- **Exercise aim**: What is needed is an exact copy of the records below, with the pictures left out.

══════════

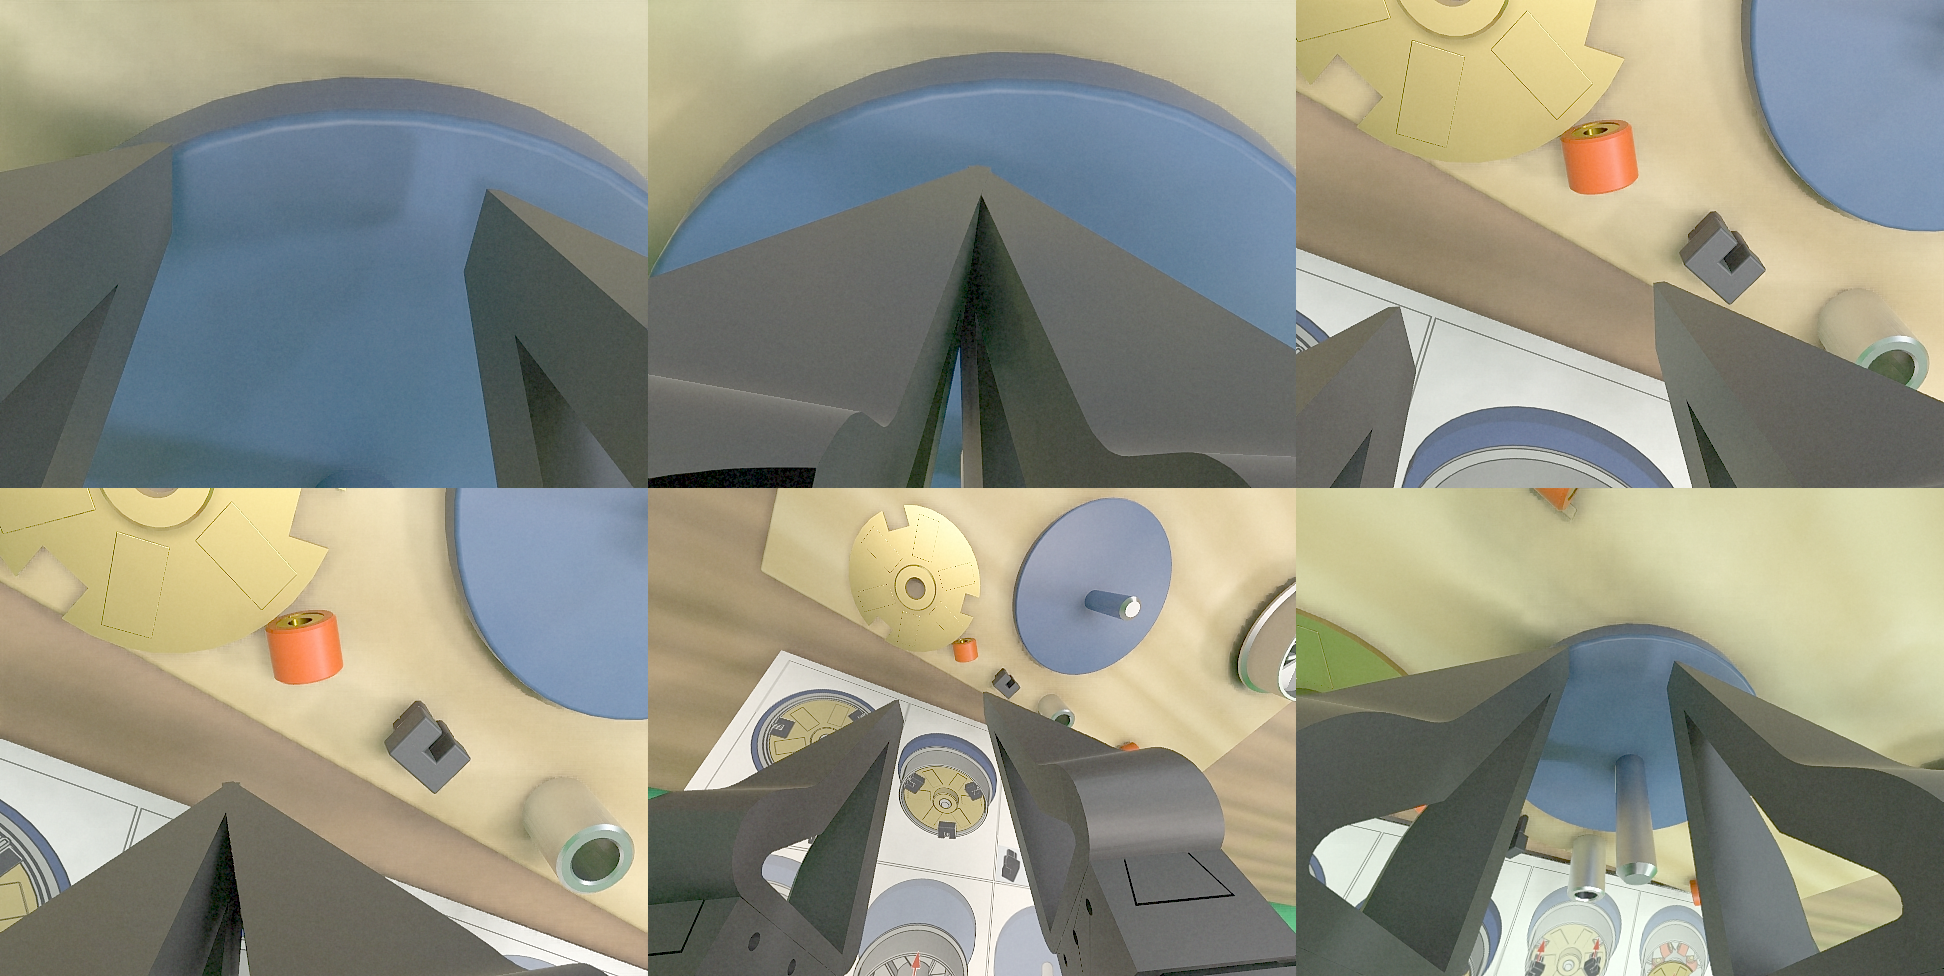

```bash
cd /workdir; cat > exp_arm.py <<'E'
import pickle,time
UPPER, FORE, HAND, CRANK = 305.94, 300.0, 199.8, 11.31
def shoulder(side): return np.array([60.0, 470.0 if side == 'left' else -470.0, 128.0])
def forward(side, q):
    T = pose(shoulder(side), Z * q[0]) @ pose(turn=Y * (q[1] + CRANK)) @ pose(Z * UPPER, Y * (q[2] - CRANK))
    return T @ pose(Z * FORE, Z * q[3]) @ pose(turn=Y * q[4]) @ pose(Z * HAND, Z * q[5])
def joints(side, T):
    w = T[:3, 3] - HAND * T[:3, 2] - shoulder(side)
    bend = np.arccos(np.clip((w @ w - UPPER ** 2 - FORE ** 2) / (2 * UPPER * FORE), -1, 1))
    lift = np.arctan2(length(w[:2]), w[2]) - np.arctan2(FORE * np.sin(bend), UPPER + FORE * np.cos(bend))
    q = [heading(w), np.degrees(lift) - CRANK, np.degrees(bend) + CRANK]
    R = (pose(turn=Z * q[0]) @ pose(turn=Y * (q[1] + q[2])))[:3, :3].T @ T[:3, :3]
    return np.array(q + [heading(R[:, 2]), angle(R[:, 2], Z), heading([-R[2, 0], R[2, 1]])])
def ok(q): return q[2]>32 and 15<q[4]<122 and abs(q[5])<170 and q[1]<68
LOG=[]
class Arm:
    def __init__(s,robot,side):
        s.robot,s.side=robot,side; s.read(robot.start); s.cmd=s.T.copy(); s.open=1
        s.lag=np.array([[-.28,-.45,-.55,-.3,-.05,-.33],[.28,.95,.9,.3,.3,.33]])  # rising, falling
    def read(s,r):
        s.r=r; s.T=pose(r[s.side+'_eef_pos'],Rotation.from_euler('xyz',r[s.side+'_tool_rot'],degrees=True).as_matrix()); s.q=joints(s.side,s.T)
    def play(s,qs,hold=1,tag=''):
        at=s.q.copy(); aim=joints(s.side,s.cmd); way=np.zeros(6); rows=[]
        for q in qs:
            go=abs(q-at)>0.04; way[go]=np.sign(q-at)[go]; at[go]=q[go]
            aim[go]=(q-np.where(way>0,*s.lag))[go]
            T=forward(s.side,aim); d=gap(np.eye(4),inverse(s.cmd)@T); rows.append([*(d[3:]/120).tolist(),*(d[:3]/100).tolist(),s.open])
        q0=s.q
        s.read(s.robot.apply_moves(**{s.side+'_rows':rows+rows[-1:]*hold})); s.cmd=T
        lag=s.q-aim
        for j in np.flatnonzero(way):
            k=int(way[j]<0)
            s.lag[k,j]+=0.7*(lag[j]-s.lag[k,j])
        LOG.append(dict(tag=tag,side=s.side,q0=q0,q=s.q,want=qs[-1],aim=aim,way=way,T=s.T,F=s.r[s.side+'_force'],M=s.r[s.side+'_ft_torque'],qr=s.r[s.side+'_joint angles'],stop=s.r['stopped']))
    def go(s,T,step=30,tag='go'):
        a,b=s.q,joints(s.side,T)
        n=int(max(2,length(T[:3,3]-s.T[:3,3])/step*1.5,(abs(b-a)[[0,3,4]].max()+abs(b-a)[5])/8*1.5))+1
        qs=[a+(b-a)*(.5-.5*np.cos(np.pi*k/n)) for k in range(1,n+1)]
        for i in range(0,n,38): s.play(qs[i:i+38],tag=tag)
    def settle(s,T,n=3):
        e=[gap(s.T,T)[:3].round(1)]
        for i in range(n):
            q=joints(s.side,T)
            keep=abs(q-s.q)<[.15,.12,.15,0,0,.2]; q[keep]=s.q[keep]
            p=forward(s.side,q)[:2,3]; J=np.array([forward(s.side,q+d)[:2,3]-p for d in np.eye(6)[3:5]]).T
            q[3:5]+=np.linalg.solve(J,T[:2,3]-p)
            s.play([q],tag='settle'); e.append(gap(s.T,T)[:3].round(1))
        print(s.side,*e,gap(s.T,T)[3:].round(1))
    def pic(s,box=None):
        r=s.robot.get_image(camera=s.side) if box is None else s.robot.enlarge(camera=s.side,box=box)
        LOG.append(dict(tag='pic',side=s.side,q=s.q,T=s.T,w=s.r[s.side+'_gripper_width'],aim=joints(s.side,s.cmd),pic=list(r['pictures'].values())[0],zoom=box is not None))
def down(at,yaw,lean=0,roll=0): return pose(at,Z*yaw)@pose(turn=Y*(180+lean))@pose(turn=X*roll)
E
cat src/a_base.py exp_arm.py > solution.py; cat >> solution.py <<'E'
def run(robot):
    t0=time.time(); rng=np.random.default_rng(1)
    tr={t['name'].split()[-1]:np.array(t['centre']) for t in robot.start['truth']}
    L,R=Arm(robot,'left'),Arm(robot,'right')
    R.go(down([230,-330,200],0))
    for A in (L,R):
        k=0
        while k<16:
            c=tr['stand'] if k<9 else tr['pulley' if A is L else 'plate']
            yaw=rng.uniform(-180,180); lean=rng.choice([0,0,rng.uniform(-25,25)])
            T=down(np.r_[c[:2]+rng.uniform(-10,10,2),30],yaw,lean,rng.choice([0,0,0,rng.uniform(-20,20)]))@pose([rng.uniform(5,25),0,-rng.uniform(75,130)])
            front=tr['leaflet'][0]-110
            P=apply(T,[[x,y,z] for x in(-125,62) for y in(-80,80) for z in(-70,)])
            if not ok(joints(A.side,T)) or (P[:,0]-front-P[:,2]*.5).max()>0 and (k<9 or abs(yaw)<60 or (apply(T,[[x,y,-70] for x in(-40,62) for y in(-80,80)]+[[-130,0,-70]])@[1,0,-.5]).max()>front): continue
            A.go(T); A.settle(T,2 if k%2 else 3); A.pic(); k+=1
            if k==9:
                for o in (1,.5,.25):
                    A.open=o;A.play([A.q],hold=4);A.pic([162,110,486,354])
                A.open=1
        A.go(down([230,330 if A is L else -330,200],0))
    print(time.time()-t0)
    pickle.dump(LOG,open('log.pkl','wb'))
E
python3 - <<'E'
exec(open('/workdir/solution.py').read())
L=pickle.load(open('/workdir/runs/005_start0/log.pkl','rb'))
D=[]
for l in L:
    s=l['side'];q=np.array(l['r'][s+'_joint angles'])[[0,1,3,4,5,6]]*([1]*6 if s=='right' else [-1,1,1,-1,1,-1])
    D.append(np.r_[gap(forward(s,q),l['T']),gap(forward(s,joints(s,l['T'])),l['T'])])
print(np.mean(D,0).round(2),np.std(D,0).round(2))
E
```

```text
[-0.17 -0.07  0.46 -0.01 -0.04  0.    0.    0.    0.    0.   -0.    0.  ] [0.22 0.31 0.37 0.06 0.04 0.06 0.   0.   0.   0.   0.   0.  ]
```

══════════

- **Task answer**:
```bash
cd /workdir; cat > exp_arm.py <<'E'
import pickle,time
UPPER, FORE, HAND, CRANK = 305.94, 300.0, 199.8, 11.31
def shoulder(side): return np.array([60.0, 470.0 if side == 'left' else -470.0, 128.0])
def forward(side, q):
    T = pose(shoulder(side), Z * q[0]) @ pose(turn=Y * (q[1] + CRANK)) @ pose(Z * UPPER, Y * (q[2] - CRANK))
    return T @ pose(Z * FORE, Z * q[3]) @ pose(turn=Y * q[4]) @ pose(Z * HAND, Z * q[5])
def joints(side, T):
    w = T[:3, 3] - HAND * T[:3, 2] - shoulder(side)
    bend = np.arccos(np.clip((w @ w - UPPER ** 2 - FORE ** 2) / (2 * UPPER * FORE), -1, 1))
    lift = np.arctan2(length(w[:2]), w[2]) - np.arctan2(FORE * np.sin(bend), UPPER + FORE * np.cos(bend))
    q = [heading(w), np.degrees(lift) - CRANK, np.degrees(bend) + CRANK]
    R = (pose(turn=Z * q[0]) @ pose(turn=Y * (q[1] + q[2])))[:3, :3].T @ T[:3, :3]
    return np.array(q + [heading(R[:, 2]), angle(R[:, 2], Z), heading([-R[2, 0], R[2, 1]])])
def ok(q): return q[2]>32 and 15<q[4]<122 and abs(q[5])<170 and q[1]<68
LOG=[]
class Arm:
    def __init__(s,robot,side):
        s.robot,s.side=robot,side; s.read(robot.start); s.cmd=s.T.copy(); s.open=1
        s.lag=np.array([[-.28,-.45,-.55,-.3,-.05,-.33],[.28,.95,.9,.3,.3,.33]])  # rising, falling
    def read(s,r):
        s.r=r; s.T=pose(r[s.side+'_eef_pos'],Rotation.from_euler('xyz',r[s.side+'_tool_rot'],degrees=True).as_matrix()); s.q=joints(s.side,s.T)
    def play(s,qs,hold=1,tag=''):
        at=s.q.copy(); aim=joints(s.side,s.cmd); way=np.zeros(6); rows=[]
        for q in qs:
            go=abs(q-at)>0.04; way[go]=np.sign(q-at)[go]; at[go]=q[go]
            aim[go]=(q-np.where(way>0,*s.lag))[go]
            T=forward(s.side,aim); d=gap(np.eye(4),inverse(s.cmd)@T); rows.append([*(d[3:]/120).tolist(),*(d[:3]/100).tolist(),s.open])
        q0=s.q
        s.read(s.robot.apply_moves(**{s.side+'_rows':rows+rows[-1:]*hold})); s.cmd=T
        lag=s.q-aim
        for j in np.flatnonzero(way):
            k=int(way[j]<0)
            s.lag[k,j]+=0.7*(lag[j]-s.lag[k,j])
        LOG.append(dict(tag=tag,side=s.side,q0=q0,q=s.q,want=qs[-1],aim=aim,way=way,T=s.T,F=s.r[s.side+'_force'],M=s.r[s.side+'_ft_torque'],qr=s.r[s.side+'_joint angles'],stop=s.r['stopped']))
    def go(s,T,step=30,tag='go'):
        a,b=s.q,joints(s.side,T)
        n=int(max(2,length(T[:3,3]-s.T[:3,3])/step*1.5,(abs(b-a)[[0,3,4]].max()+abs(b-a)[5])/8*1.5))+1
        qs=[a+(b-a)*(.5-.5*np.cos(np.pi*k/n)) for k in range(1,n+1)]
        for i in range(0,n,38): s.play(qs[i:i+38],tag=tag)
    def settle(s,T,n=3):
        e=[gap(s.T,T)[:3].round(1)]
        for i in range(n):
            q=joints(s.side,T)
            keep=abs(q-s.q)<[.15,.12,.15,0,0,.2]; q[keep]=s.q[keep]
            p=forward(s.side,q)[:2,3]; J=np.array([forward(s.side,q+d)[:2,3]-p for d in np.eye(6)[3:5]]).T
            q[3:5]+=np.linalg.solve(J,T[:2,3]-p)
            s.play([q],tag='settle'); e.append(gap(s.T,T)[:3].round(1))
        print(s.side,*e,gap(s.T,T)[3:].round(1))
    def pic(s,box=None):
        r=s.robot.get_image(camera=s.side) if box is None else s.robot.enlarge(camera=s.side,box=box)
        LOG.append(dict(tag='pic',side=s.side,q=s.q,T=s.T,w=s.r[s.side+'_gripper_width'],aim=joints(s.side,s.cmd),pic=list(r['pictures'].values())[0],zoom=box is not None))
def down(at,yaw,lean=0,roll=0): return pose(at,Z*yaw)@pose(turn=Y*(180+lean))@pose(turn=X*roll)
E
cat src/a_base.py exp_arm.py > solution.py; cat >> solution.py <<'E'
def run(robot):
    t0=time.time(); rng=np.random.default_rng(1)
    tr={t['name'].split()[-1]:np.array(t['centre']) for t in robot.start['truth']}
    L,R=Arm(robot,'left'),Arm(robot,'right')
    R.go(down([230,-330,200],0))
    for A in (L,R):
        k=0
        while k<16:
            c=tr['stand'] if k<9 else tr['pulley' if A is L else 'plate']
            yaw=rng.uniform(-180,180); lean=rng.choice([0,0,rng.uniform(-25,25)])
            T=down(np.r_[c[:2]+rng.uniform(-10,10,2),30],yaw,lean,rng.choice([0,0,0,rng.uniform(-20,20)]))@pose([rng.uniform(5,25),0,-rng.uniform(75,130)])
            front=tr['leaflet'][0]-110
            P=apply(T,[[x,y,z] for x in(-125,62) for y in(-80,80) for z in(-70,)])
            if not ok(joints(A.side,T)) or (P[:,0]-front-P[:,2]*.5).max()>0 and (k<9 or abs(yaw)<60 or (apply(T,[[x,y,-70] for x in(-40,62) for y in(-80,80)]+[[-130,0,-70]])@[1,0,-.5]).max()>front): continue
            A.go(T); A.settle(T,2 if k%2 else 3); A.pic(); k+=1
            if k==9:
                for o in (1,.5,.25):
                    A.open=o;A.play([A.q],hold=4);A.pic([162,110,486,354])
                A.open=1
        A.go(down([230,330 if A is L else -330,200],0))
    print(time.time()-t0)
    pickle.dump(LOG,open('log.pkl','wb'))
E
python3 - <<'E'
exec(open('/workdir/solution.py').read())
L=pickle.load(open('/workdir/runs/005_start0/log.pkl','rb'))
D=[]
for l in L:
    s=l['side'];q=np.array(l['r'][s+'_joint angles'])[[0,1,3,4,5,6]]*([1]*6 if s=='right' else [-1,1,1,-1,1,-1])
    D.append(np.r_[gap(forward(s,q),l['T']),gap(forward(s,joints(s,l['T'])),l['T'])])
print(np.mean(D,0).round(2),np.std(D,0).round(2))
E
```

```text
[-0.17 -0.07  0.46 -0.01 -0.04  0.    0.    0.    0.    0.   -0.    0.  ] [0.22 0.31 0.37 0.06 0.04 0.06 0.   0.   0.   0.   0.   0.  ]
```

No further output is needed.